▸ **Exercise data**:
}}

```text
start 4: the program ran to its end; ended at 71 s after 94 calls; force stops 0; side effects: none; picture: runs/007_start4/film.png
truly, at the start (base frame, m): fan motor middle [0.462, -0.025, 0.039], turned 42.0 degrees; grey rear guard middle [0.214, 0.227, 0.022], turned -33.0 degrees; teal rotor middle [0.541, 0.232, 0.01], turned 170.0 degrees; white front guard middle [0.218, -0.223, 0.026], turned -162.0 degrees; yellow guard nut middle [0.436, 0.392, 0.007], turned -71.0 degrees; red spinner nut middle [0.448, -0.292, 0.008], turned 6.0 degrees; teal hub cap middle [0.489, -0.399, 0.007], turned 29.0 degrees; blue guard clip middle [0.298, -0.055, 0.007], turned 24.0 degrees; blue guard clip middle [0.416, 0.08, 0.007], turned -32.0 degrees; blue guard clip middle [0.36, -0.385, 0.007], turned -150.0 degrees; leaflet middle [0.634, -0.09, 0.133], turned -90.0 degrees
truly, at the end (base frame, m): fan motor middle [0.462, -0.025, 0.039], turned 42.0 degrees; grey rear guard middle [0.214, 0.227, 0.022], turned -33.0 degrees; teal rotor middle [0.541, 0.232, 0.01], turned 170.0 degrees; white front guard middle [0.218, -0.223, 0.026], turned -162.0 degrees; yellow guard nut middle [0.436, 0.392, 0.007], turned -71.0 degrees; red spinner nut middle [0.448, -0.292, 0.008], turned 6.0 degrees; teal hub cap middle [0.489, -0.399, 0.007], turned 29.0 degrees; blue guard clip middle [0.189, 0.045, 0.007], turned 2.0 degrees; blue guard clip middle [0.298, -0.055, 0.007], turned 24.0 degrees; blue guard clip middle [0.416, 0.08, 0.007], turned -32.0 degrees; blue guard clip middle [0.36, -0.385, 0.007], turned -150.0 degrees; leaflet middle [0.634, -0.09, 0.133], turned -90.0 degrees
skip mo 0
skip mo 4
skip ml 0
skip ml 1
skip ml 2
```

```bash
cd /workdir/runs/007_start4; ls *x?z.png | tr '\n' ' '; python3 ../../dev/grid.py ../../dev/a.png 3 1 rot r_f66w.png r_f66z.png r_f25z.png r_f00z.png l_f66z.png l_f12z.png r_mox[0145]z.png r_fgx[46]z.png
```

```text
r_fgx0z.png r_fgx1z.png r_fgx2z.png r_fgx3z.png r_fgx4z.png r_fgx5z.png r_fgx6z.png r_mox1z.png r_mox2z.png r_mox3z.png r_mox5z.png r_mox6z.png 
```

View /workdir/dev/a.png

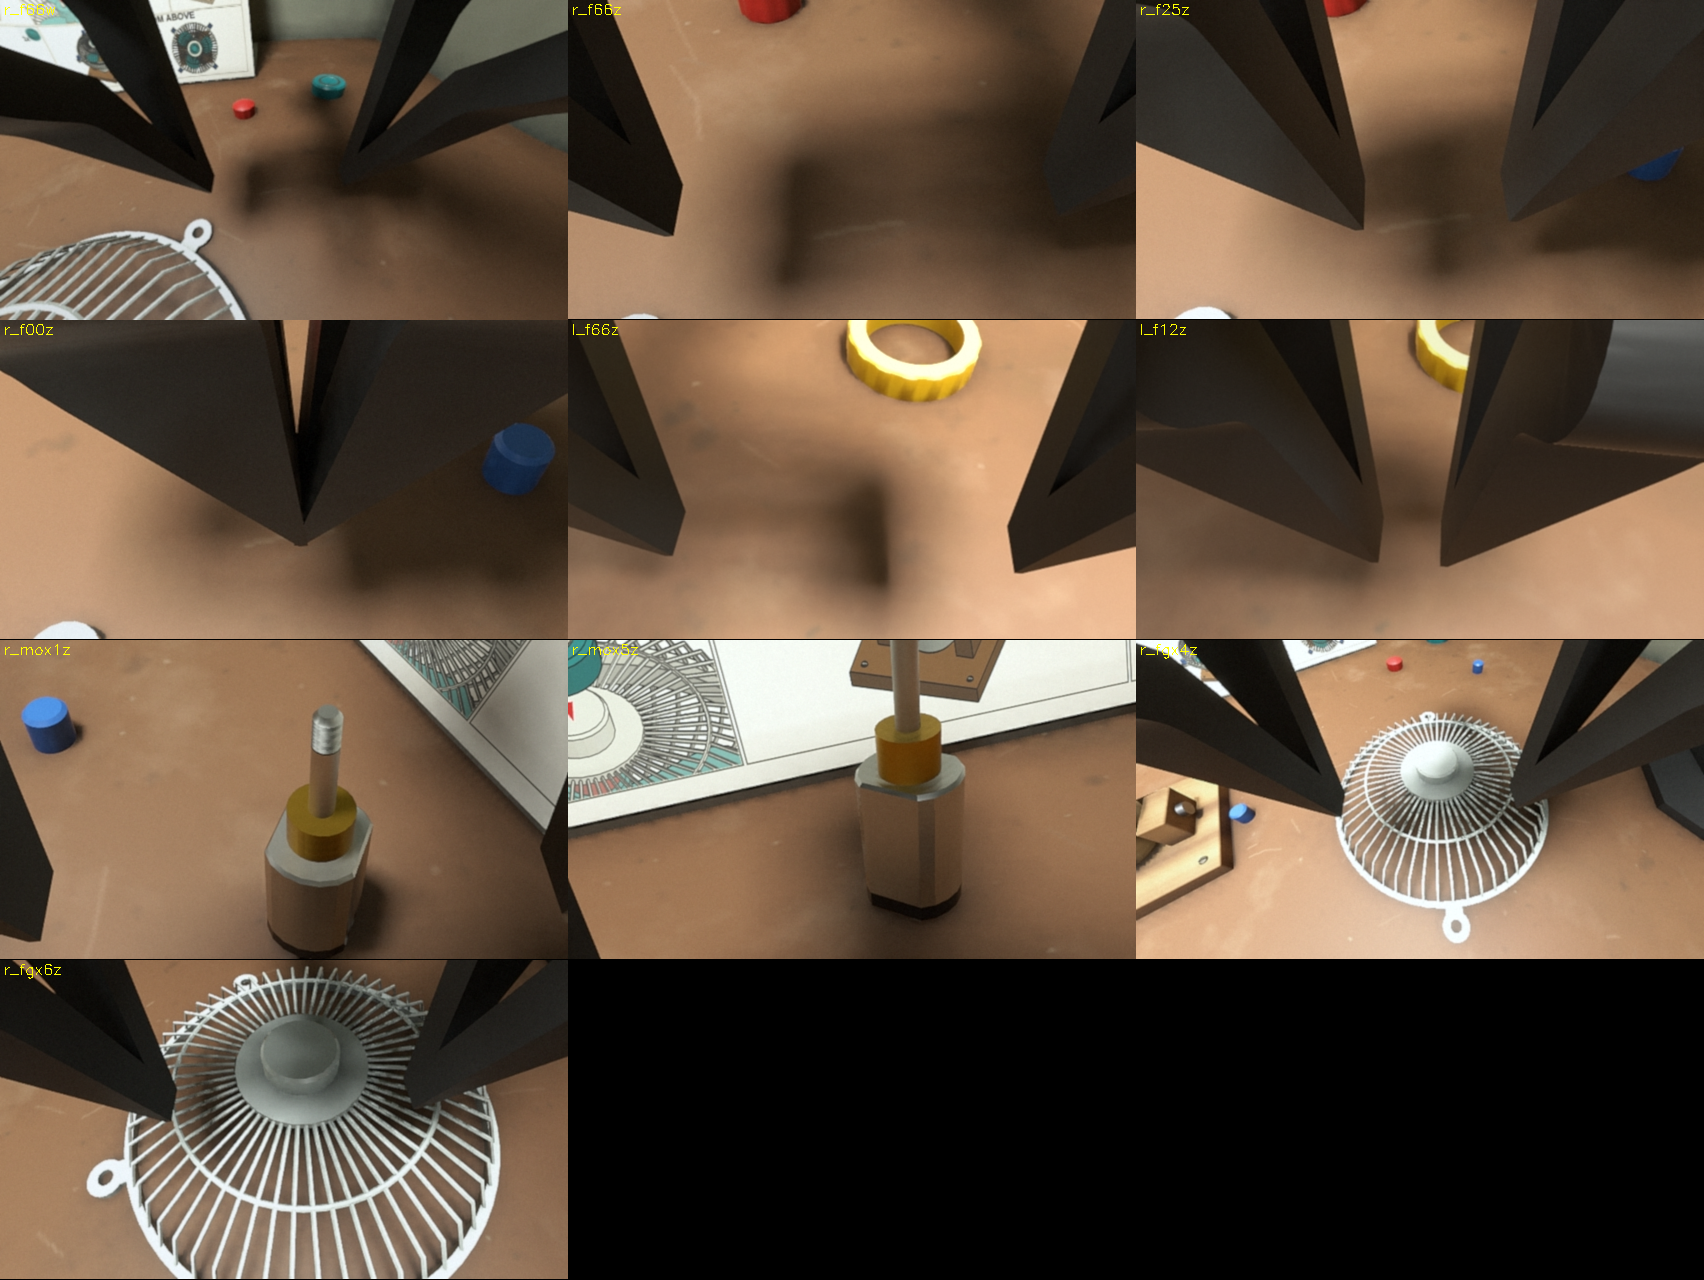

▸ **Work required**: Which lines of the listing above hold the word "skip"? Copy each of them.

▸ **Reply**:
skip mo 0
skip mo 4
skip ml 0
skip ml 1
skip ml 2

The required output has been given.